The Harvard event will also feature a third film from the Baghdad festival. “Film About Cilema,” whose title is a reference to the fact that many Iraqis mispronounce “cinema” as “cilema,” is directed by Uday Salah. The movie documents the Iraqi film industry as seen through the eyes of two young filmmakers.

Even though the Iraqi film industry lacks the money for elaborate movie sets in order to make feature films, the continuing violent conflict provides a wealth of material for filmmakers to utilize. “You just need to turn on the camera and start rolling,” Al-Damluji says. “[These movies] have varying levels of production, but all of them are fascinating in that they open a window into...the living, breathing film set that is Iraq right now.”

The festival’s opening film will be “About Baghdad,” which was directed by a team of filmmakers led by Sinan Antoon, a professor at The Gallatin School of New York University who received his doctorate is Arabic and Islamic Studies from Harvard in 2006. Antoon will also be the festival’s keynote speaker, introducing each film before screenings.

“About Baghdad” was filmed in Baghdad in 2003, immediately after the initial wave of major combat operations had ended. The film collects many personal accounts of life in Iraq, highlighting the effects of past and present intervention by the United States. Since its release, “About Baghdad” has been featured as an official selection at many film festivals around the world.

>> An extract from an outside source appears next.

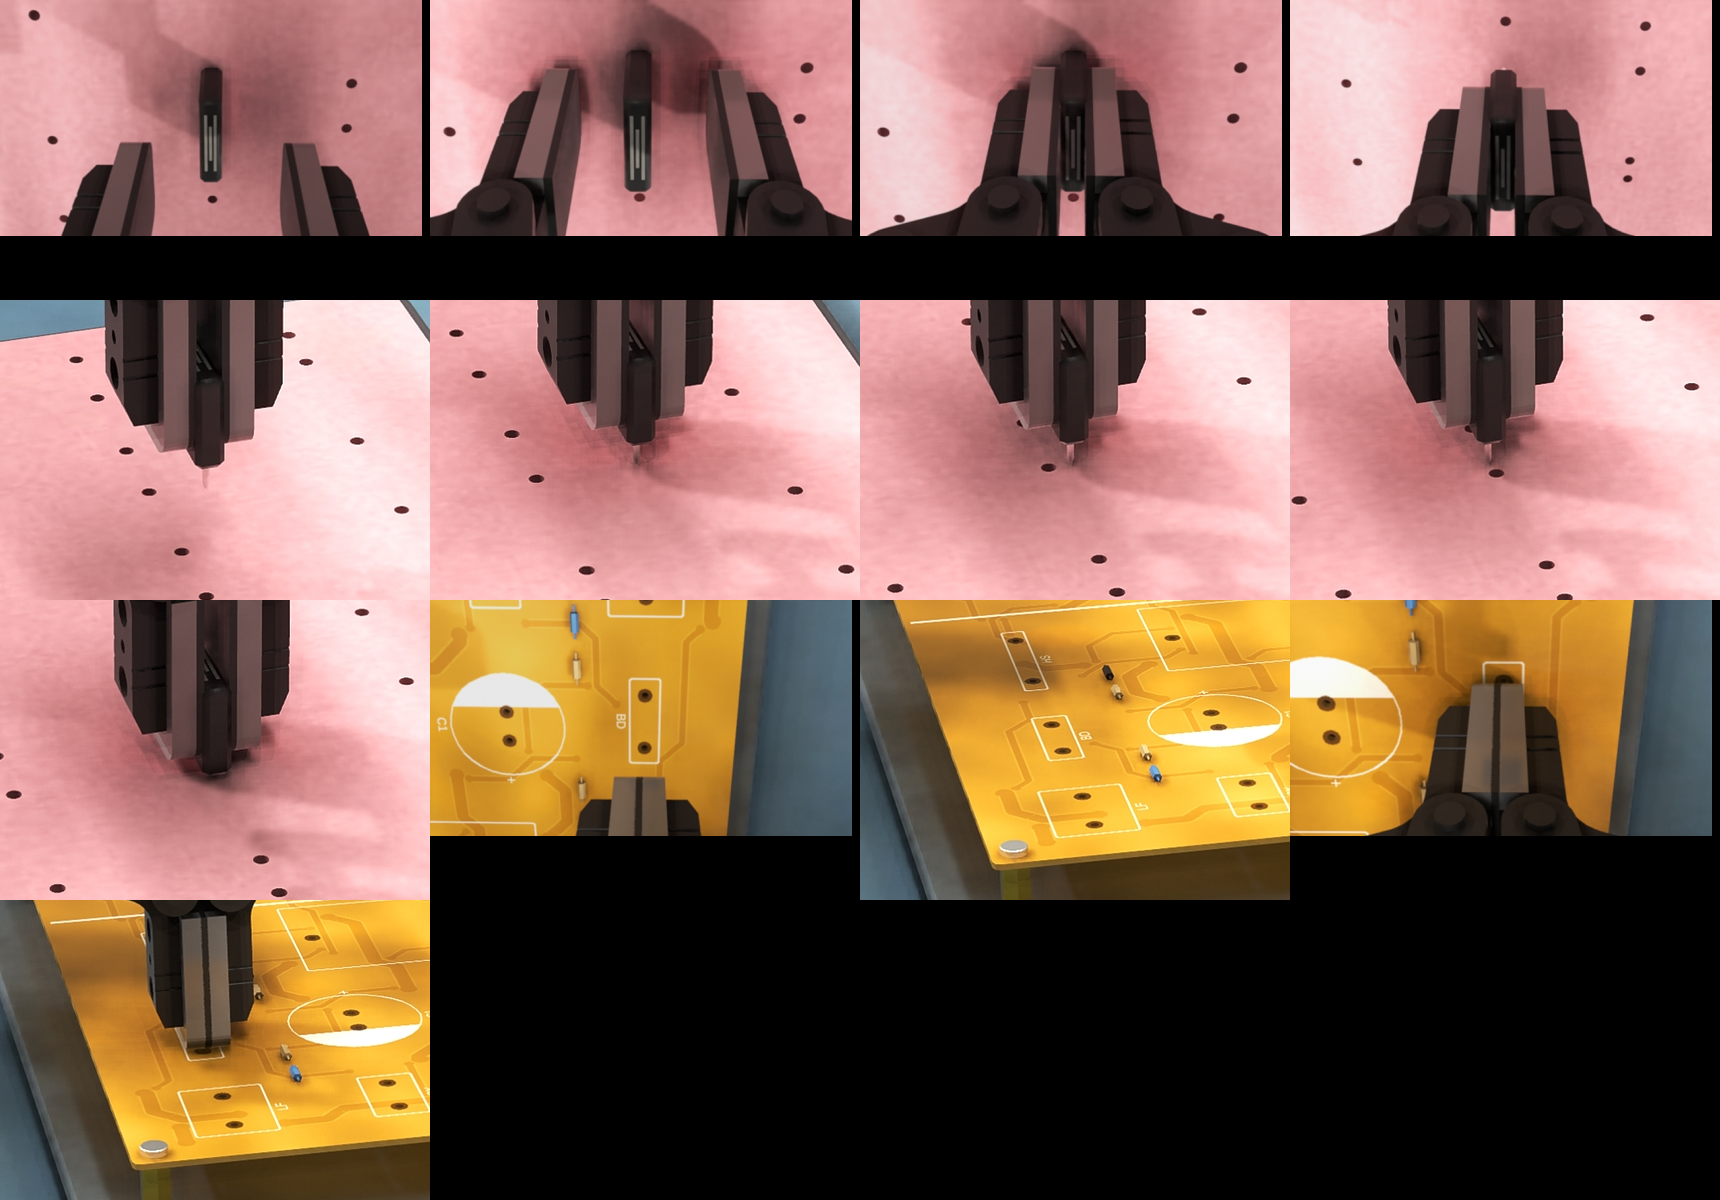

Antoon hopes his documentary will fill a void that he perceives in most recent films about the conflict in Iraq. “There are more than 60 documentaries about Iraq in this country and only four or five of them are about the Iraqis themselves, the primary victims of this war,” Antoon writes in an email. “This is where our film is unique in directly representing Iraqis as opposed to others.”

In addition to focusing on the fall of Saddam Hussein’s regime, the film features personal accounts of the Iraq-Iran War and the hardships faced during the American-led sanctions of 1991-2003, which Antoon refers to as “genocidal.”

Overall, Al-Damluji and Antoon both hope that Contemporary Iraqi Film will serve as a platform to present issues not normally addressed by the mainstream American media. “After five years of war and hundreds of thousands of lives and billions of dollars, Americans know very little about Iraq and Iraqis beyond the depressingly simplistic,” Antoon says. “It’s high time for that to change.”